FAQ: Interne Untersuchungen – Was Arbeitgeber beachten müssen (Teil 1)

Besteht der Verdacht, dass ein Mitarbeiter eines Unternehmens in Wahrnehmung seiner Aufgaben rechtswidrig gehandelt hat, stellt sich die Frage: Was nun? Durch eine „Internal Investigation“ (interne Untersuchung) sollen Rechtsverstöße unternehmensseitig aufgeklärt werden. Oft gestellte Fragen hierzu, wann, von wem und wie interne Untersuchungen durchgeführt werden, beleuchtet der erste Teil unserer kurzen Beitragsreihe „FAQ: Interne Untersuchungen“.

Was sind interne Untersuchungen?

Bei internen Untersuchungen handelt es sich um Maßnahmen zur Aufklärung von Sachverhalten, die im Zusammenhang mit unternehmensbezogenen Rechtsverstößen und Pflichtverletzungen stehen. Dabei handelt es sich um Straftaten und Ordnungswidrigkeiten von Führungskräften oder Mitarbeitern des Unternehmens, aber auch um zivilrechtliche Verfehlungen und Compliance-Verstöße innerhalb der Unternehmenssphäre.

Wer führt eine interne Untersuchung durch?

Eine interne Untersuchung kann durch das Unternehmen selbst durchgeführt werden oder mit externen Beratern wie Rechtsanwälten, Unternehmensberatern oder Wirtschaftsprüfern. Letzteres kommt bei Fällen mit hoher Komplexität in Betracht, in denen Verstöße der eigenen Geschäftsleitung oder generell die Begehung einer Straftat in Frage steht. Hierbei ist es sinnvoll, Schnittstellen zwischen dem externen Team und unternehmenseigenen Mitarbeitern, wie dem Compliance-Manager, der IT-Abteilung, dem Personal-Verantwortlichen und dem betrieblichen Datenschutzbeauftragten zu schaffen.

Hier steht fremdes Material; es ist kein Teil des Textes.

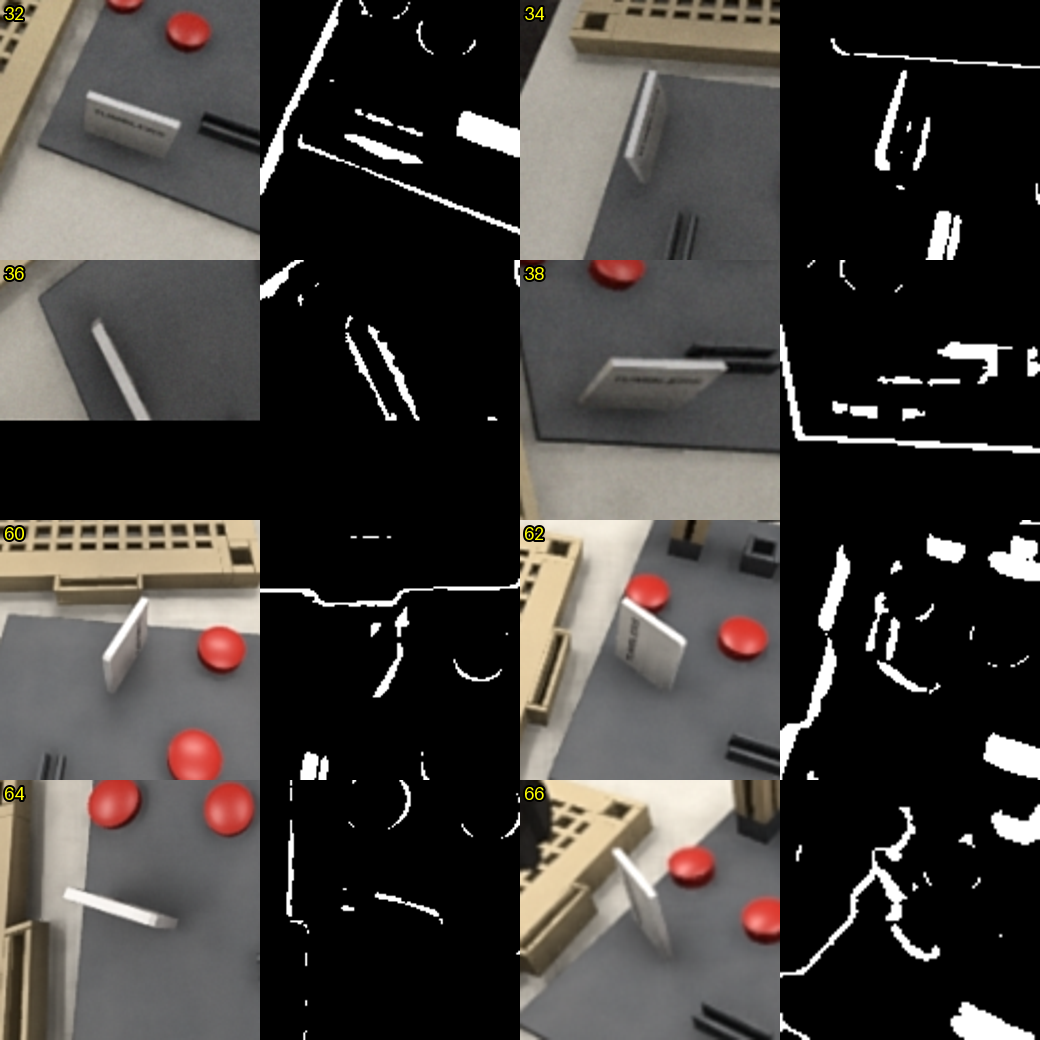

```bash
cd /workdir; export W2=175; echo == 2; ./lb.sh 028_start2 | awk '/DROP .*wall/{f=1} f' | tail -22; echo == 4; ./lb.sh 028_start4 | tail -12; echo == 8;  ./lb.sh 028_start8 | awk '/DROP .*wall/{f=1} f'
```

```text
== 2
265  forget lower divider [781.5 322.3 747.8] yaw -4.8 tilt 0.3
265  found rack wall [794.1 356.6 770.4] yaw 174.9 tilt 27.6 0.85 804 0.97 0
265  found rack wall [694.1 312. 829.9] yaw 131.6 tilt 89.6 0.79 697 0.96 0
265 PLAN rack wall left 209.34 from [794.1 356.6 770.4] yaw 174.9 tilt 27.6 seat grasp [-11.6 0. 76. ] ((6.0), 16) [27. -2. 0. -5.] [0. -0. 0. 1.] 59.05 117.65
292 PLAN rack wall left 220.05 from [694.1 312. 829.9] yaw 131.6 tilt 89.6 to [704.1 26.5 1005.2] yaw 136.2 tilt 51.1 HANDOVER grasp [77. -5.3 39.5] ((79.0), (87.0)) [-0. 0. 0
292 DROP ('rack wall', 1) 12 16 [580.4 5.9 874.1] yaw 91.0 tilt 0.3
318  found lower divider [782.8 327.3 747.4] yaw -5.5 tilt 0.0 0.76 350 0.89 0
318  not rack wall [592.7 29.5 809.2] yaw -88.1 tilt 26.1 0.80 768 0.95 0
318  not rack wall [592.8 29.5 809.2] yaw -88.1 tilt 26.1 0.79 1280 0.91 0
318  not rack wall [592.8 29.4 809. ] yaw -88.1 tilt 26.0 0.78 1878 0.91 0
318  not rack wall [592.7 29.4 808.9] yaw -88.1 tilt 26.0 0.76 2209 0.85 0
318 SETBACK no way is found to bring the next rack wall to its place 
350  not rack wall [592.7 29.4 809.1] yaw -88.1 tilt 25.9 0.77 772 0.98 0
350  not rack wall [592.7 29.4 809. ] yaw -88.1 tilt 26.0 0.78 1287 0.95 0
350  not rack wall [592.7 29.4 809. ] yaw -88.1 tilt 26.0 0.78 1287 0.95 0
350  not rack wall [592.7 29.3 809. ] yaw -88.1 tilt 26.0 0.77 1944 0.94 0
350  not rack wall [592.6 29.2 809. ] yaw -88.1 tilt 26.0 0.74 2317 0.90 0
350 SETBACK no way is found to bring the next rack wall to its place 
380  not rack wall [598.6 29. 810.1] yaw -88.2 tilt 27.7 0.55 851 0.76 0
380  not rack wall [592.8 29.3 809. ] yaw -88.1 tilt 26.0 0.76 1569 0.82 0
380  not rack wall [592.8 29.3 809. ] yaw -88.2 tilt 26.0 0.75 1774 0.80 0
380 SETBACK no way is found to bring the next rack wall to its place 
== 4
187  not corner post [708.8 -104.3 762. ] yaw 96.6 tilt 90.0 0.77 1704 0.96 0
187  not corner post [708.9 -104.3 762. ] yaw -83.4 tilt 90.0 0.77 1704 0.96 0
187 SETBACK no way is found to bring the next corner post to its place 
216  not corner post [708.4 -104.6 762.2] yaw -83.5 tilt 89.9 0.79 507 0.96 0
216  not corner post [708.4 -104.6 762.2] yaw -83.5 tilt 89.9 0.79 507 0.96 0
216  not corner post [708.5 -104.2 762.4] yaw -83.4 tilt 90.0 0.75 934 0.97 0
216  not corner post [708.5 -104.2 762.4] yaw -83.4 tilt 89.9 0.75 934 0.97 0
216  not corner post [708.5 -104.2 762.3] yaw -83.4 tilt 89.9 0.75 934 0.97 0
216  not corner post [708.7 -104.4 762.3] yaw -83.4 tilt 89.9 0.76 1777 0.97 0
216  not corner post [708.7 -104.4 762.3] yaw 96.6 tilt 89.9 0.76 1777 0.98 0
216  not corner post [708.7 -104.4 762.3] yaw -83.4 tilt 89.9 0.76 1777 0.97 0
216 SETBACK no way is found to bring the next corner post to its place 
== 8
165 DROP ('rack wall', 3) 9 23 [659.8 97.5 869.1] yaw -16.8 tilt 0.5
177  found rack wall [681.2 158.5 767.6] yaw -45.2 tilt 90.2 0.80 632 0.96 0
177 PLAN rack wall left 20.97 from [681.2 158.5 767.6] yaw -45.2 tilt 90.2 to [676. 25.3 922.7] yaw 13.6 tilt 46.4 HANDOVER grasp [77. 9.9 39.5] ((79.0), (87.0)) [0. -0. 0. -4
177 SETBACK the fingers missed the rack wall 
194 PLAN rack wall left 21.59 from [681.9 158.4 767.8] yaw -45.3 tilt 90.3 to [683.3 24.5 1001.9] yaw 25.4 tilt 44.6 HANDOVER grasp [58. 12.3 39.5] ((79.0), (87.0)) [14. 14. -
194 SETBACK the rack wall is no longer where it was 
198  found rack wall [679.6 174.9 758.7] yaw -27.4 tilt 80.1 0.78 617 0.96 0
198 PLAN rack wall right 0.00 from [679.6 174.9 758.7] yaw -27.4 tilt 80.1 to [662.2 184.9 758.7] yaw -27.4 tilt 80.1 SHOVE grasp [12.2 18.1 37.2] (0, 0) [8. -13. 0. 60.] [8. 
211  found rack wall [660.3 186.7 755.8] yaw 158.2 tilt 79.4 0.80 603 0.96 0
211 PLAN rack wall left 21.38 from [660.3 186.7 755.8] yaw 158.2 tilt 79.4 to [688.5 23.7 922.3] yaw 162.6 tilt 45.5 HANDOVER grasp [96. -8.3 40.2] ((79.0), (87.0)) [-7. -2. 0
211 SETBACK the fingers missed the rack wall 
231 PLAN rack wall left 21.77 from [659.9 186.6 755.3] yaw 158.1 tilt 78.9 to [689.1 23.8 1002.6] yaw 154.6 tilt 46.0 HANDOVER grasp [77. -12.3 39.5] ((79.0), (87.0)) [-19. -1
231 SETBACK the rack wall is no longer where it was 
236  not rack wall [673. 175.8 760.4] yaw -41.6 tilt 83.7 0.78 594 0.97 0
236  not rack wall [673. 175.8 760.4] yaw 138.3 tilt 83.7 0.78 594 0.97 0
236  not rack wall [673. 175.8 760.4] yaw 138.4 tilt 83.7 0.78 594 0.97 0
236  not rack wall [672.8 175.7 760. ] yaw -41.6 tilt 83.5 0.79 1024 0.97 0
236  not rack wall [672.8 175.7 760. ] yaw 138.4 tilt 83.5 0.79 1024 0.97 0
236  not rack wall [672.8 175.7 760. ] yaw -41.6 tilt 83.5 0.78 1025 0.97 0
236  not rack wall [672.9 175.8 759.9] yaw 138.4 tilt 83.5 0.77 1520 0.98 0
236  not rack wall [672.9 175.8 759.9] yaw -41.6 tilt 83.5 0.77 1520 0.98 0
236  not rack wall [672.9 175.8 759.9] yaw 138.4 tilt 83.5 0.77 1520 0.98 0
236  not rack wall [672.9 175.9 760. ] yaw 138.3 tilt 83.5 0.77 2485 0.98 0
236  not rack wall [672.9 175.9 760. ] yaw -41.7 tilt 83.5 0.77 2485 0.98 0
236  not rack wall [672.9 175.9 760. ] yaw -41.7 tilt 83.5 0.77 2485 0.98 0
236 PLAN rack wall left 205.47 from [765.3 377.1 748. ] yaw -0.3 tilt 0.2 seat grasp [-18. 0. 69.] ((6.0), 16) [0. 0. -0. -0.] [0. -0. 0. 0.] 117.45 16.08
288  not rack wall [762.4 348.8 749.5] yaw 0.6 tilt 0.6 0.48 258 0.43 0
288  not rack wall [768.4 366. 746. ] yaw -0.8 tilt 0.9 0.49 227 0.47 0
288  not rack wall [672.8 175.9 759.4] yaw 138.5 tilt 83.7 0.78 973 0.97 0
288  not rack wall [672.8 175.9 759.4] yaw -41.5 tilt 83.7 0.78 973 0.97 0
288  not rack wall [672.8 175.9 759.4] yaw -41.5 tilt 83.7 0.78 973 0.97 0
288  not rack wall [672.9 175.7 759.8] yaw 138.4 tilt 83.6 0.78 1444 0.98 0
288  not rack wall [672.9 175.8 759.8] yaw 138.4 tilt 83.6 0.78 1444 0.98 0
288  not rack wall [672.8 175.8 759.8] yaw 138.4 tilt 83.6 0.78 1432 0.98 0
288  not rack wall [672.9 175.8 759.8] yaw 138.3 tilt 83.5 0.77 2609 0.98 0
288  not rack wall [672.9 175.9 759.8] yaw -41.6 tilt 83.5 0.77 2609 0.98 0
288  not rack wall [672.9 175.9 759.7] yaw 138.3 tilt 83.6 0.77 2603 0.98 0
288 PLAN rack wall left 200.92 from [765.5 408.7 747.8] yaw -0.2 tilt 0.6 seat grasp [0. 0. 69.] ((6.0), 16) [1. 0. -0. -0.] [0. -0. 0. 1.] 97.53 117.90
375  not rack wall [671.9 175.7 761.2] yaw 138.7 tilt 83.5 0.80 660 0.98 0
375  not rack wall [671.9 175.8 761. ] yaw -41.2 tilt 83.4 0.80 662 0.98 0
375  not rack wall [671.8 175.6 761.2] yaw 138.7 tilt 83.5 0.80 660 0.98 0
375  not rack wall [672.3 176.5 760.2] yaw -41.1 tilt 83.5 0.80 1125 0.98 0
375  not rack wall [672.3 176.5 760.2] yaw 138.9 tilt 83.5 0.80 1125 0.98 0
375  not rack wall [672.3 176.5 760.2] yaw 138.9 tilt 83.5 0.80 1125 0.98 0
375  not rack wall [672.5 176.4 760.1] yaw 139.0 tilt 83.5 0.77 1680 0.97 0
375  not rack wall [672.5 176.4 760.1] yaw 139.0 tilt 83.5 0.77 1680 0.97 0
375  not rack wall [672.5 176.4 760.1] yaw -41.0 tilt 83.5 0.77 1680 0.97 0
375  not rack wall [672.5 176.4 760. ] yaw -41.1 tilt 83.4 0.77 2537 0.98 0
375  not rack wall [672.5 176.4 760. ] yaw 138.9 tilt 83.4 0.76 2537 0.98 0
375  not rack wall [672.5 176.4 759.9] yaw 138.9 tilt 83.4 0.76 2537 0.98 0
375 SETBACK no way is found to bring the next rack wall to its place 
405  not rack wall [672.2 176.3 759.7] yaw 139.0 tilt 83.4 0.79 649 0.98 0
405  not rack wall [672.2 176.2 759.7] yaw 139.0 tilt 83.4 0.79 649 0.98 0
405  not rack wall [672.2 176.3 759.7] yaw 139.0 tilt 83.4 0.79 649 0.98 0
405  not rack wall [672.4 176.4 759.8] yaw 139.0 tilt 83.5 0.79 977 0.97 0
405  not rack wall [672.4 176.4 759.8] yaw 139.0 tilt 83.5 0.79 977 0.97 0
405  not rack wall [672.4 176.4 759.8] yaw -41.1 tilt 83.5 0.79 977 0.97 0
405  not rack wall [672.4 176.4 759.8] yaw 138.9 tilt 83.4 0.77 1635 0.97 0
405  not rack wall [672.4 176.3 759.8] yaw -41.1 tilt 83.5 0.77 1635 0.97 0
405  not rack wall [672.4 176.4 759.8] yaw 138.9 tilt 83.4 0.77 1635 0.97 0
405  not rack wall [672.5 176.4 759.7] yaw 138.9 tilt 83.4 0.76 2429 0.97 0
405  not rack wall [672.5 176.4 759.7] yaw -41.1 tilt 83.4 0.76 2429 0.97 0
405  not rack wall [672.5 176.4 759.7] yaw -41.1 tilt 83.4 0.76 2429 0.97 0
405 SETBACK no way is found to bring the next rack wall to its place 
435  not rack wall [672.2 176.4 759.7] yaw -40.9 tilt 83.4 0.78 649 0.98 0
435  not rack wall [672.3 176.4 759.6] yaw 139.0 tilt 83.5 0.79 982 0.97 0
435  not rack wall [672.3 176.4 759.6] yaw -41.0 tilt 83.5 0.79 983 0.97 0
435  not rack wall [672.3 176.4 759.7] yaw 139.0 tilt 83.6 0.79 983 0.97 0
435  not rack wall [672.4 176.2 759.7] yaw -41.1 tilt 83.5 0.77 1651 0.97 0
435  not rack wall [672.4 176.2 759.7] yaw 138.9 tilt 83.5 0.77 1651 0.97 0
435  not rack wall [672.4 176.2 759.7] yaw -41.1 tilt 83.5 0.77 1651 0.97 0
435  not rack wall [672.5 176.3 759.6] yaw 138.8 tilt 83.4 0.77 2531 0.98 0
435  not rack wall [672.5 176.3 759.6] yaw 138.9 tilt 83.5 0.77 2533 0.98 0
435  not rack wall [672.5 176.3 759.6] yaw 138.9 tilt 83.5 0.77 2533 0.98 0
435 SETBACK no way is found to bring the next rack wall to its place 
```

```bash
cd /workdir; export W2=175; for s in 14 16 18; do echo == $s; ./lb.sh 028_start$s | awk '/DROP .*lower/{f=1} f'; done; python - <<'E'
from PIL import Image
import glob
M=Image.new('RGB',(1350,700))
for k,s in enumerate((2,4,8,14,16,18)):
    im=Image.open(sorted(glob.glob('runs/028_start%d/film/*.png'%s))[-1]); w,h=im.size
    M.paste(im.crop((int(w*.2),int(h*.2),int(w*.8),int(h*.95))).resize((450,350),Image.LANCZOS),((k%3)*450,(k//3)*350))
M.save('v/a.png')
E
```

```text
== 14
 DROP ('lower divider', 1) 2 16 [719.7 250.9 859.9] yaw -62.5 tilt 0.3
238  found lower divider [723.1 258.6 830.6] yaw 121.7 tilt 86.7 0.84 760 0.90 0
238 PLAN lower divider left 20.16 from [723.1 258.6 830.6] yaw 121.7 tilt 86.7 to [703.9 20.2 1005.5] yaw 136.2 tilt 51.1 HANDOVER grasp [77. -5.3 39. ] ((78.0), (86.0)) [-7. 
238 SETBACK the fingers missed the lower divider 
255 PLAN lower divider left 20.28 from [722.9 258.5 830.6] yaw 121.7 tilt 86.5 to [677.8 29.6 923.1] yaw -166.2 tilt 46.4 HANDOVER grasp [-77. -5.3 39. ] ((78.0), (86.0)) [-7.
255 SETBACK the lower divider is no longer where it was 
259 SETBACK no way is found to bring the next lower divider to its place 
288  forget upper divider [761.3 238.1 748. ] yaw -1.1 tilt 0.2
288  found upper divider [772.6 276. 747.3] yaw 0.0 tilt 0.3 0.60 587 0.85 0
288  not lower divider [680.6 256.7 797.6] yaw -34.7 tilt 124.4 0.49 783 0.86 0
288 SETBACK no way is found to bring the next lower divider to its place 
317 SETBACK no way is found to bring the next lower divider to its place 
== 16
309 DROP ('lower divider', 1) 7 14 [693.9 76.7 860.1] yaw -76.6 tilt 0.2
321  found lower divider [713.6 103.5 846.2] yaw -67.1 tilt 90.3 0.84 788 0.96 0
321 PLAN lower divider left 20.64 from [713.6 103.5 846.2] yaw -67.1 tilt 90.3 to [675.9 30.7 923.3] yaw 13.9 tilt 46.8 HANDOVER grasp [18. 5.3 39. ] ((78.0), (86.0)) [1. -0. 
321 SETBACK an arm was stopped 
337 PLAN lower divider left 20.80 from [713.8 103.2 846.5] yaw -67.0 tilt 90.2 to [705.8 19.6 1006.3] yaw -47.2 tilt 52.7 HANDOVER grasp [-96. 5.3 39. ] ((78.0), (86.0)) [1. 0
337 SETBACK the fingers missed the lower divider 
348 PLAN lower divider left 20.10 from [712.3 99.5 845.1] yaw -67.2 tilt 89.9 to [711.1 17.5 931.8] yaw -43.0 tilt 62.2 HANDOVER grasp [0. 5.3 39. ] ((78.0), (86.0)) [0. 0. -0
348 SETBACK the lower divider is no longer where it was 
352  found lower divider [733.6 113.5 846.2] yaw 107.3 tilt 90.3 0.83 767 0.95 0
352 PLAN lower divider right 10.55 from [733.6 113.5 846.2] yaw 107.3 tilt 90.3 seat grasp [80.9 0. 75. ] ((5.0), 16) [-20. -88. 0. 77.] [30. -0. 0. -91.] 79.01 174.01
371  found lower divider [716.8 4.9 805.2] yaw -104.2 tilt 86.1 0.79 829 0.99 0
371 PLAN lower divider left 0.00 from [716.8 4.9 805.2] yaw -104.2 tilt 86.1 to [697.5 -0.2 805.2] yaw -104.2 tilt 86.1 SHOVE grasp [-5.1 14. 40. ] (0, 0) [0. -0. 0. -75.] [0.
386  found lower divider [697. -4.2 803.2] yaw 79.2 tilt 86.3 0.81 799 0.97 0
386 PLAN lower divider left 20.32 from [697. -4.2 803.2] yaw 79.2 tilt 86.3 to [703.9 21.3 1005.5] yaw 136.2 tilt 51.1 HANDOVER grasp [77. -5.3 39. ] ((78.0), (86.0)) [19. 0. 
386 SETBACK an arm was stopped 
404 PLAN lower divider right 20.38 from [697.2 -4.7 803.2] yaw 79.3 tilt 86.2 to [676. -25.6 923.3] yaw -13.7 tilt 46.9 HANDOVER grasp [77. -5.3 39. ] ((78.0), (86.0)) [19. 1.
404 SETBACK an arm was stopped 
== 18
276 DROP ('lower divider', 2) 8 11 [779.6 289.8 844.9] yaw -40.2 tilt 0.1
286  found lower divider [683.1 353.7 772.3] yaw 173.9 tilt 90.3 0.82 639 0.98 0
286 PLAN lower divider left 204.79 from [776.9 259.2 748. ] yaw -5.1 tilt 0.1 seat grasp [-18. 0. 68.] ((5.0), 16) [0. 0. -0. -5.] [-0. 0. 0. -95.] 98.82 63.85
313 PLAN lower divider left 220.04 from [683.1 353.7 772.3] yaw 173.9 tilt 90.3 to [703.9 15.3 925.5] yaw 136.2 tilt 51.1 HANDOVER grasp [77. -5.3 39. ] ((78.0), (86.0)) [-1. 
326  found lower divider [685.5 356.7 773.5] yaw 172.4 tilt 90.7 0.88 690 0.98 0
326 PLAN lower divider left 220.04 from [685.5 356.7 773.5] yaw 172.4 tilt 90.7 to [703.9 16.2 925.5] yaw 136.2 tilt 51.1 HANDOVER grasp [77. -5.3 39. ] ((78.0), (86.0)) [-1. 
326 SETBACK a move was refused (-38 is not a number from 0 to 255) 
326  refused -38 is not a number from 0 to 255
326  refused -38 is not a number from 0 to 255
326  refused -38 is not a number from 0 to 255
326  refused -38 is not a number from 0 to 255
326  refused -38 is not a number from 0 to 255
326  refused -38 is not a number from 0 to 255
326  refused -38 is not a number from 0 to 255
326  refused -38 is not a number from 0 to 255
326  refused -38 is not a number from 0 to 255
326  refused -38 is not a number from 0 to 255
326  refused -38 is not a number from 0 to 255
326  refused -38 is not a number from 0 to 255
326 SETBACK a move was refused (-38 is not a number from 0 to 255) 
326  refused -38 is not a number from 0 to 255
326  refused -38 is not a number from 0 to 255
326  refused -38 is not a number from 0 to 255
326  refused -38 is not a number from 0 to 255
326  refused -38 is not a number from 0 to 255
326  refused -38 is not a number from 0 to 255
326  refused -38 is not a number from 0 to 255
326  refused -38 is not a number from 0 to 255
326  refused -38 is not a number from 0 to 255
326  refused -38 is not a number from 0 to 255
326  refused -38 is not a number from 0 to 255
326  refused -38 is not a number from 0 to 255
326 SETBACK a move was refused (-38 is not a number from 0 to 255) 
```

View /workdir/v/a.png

Bei einfach gelagerten Fällen wird die interne Untersuchung – gerade bei größeren, international tätigen Konzernen – oftmals von der Compliance-Abteilung oder der internen Revision durchgeführt. Hierbei sollte der notwendige Abstand zu den verdächtigen Personen und potentiellen Beteiligten gewahrt sein, um die Objektivität und Glaubwürdigkeit der internen Untersuchung zu gewährleisten.

Wann ist eine interne Untersuchung durchzuführen?

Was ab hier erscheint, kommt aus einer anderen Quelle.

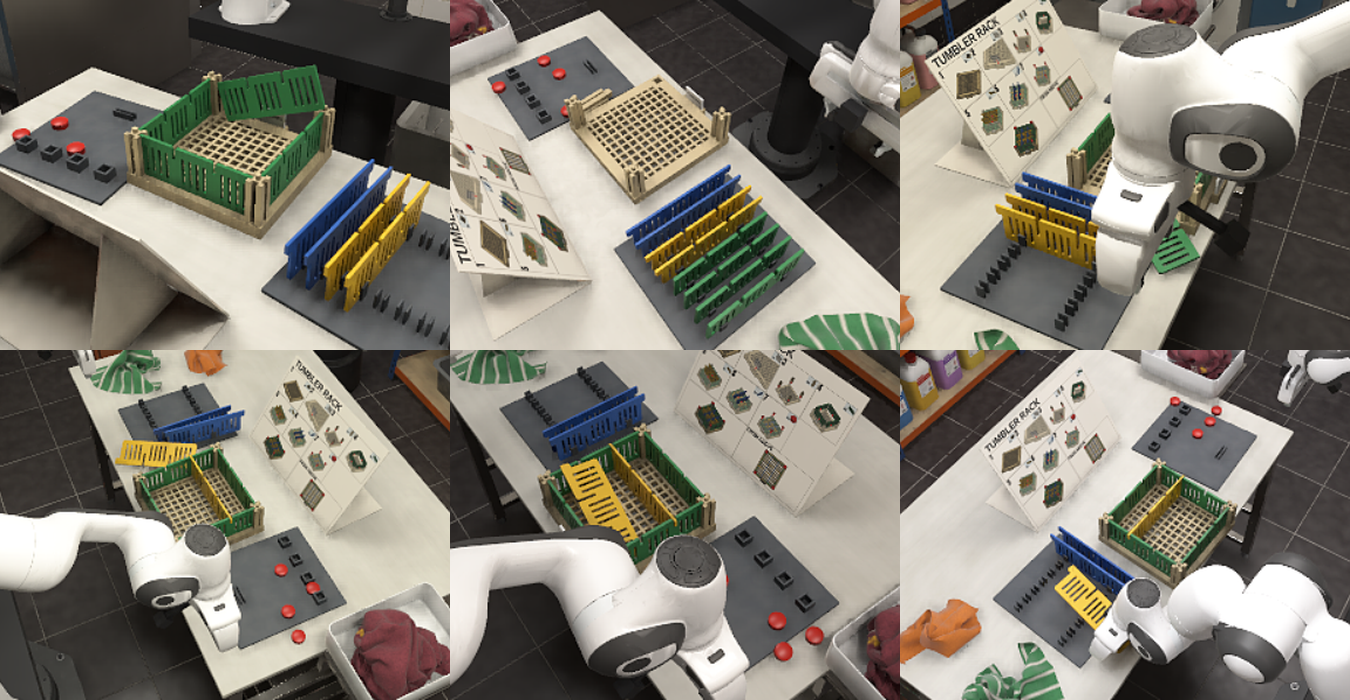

Nicht bei Eingang jeden Hinweises auf eine Verfehlung muss eine interne Untersuchung eingeleitet werden. Sind die Verdachtsmomente nicht schlüssig, beruhen sie lediglich auf Gerüchten oder können sie mit einfachen Mitteln ausgeräumt werden, ist keine interne Untersuchung geboten.

Wenn sich die ersten Verdachtsmomente dagegen durch konkrete Tatsachen belegen lassen und ein Rechts- oder Pflichtenverstoß nicht mehr auszuschließen ist, muss die Unternehmensleitung dem nachgehen. Erhärten sich die Anhaltspunkte kann eine interne Untersuchung rechtlich sogar geboten sein. Die Aufklärungspflicht leitet sich aus den organschaftlichen Sorgfaltspflichten, namentlich der Legalitätspflicht der Organe ab.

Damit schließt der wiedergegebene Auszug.